Sono almeno una decina le persone salvate dall’inizio del 2017. “Anche nel corso delle recenti visite – ha spiegato Giovanni Ruvolo, direttore dell’unità operativa di Cardiochirurgia del Policlinico dell’Università di Roma Tor Vergata – sono state evidenziate in diversi casi delle patologie gravi che, se non curate, avrebbero potuto provocare in alcuni casi la rottura o la dissezione dell’aorta con gravi conseguenze per i pazienti che per fortuna sono arrivati in tempo per potersi curare”.

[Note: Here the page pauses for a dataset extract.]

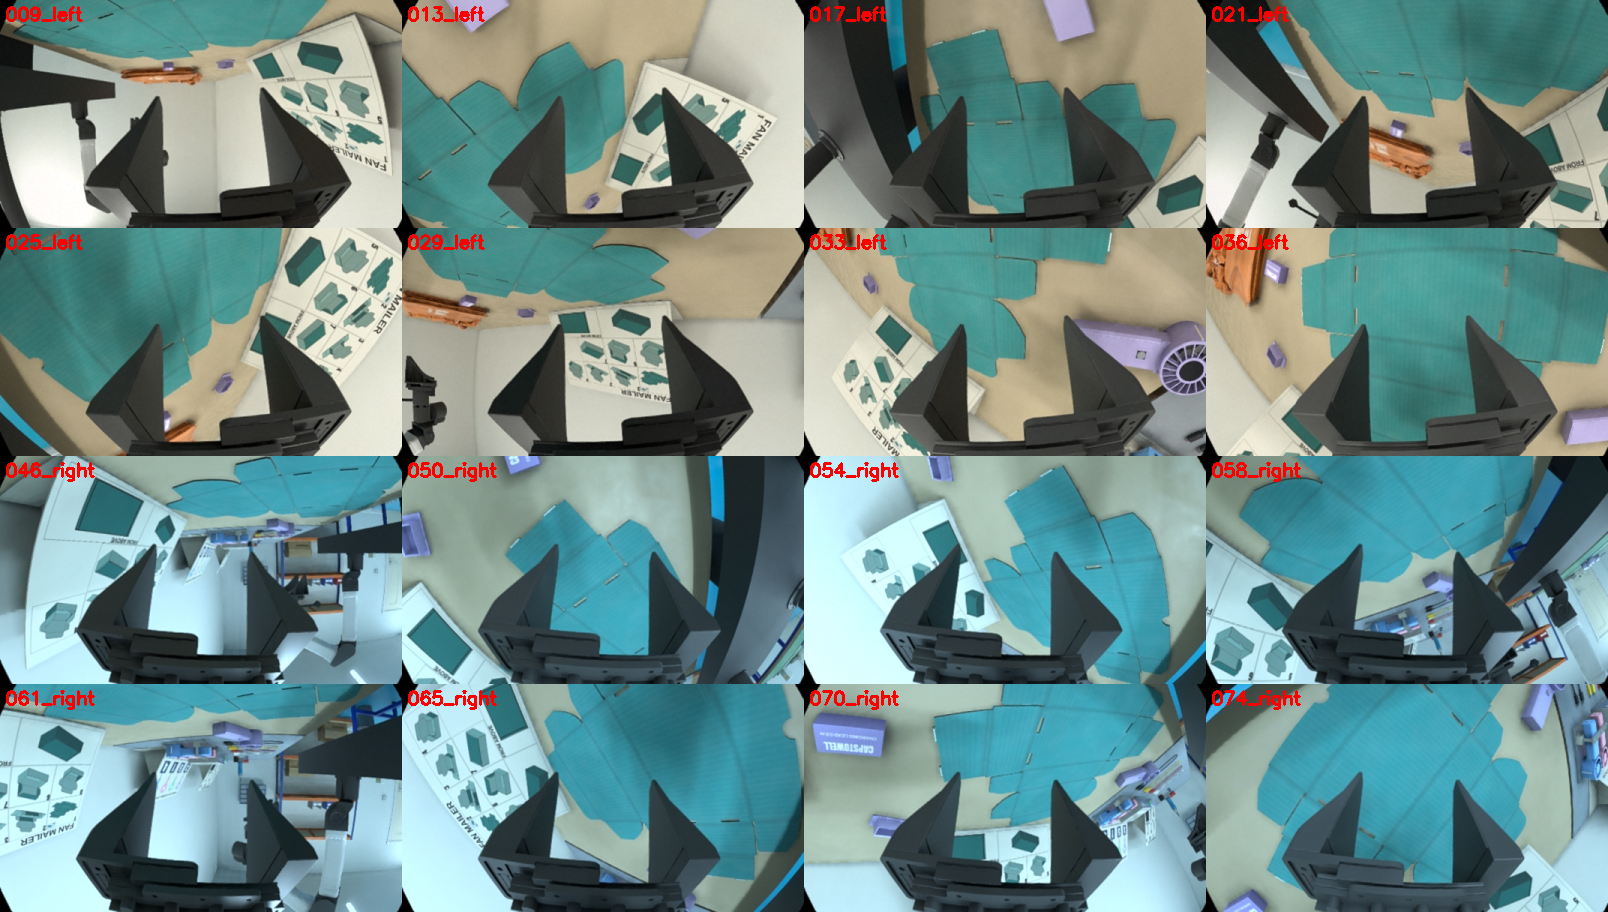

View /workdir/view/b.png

Nell’ambito del progetto “Scopriamo l’aneurisma dell’aorta ascendente”, sono oltre 250 le visite eseguite tra gennaio, febbraio e marzo a Sciacca, Ribera, Naro, Montevago e Cianciana dai medici volontari di “A Cuore Aperto”, insieme al professor Ruvolo, Fabio Triolo (cardiologo) e Linda Pisano (cardiochirurgo). Gli infermieri volontari che hanno collaborato con i medici sono Gaetano Ciraolo e Caterina Provenzano. Le prossime tappe del tour della prevenzione ad Agrigento (il 6 maggio) e a Santo Stefano di Quisquina (il 10 giugno).

“L’associazione da diversi anni svolge quest’attività di volontariato perché in effetti, nell’Agrigentino, c’è un bisogno di sanità incredibile”, ha detto il professor Ruvolo. “Il grave problema – ha aggiunto – è che moltissime persone, a causa della crisi e della mancanza di lavoro, sempre più spesso non riescono ad avere accesso nemmeno ai servizi della sanità pubblica perché non riescono a pagare i ticket, ci sono tanti anziani ammalati che non possono spostarsi. La sanità del territorio ancora non è ottimizzata come dovrebbe, occorre guardare con più attenzione alle fasce più deboli della società perché il diritto alla salute è un diritto di tutti”.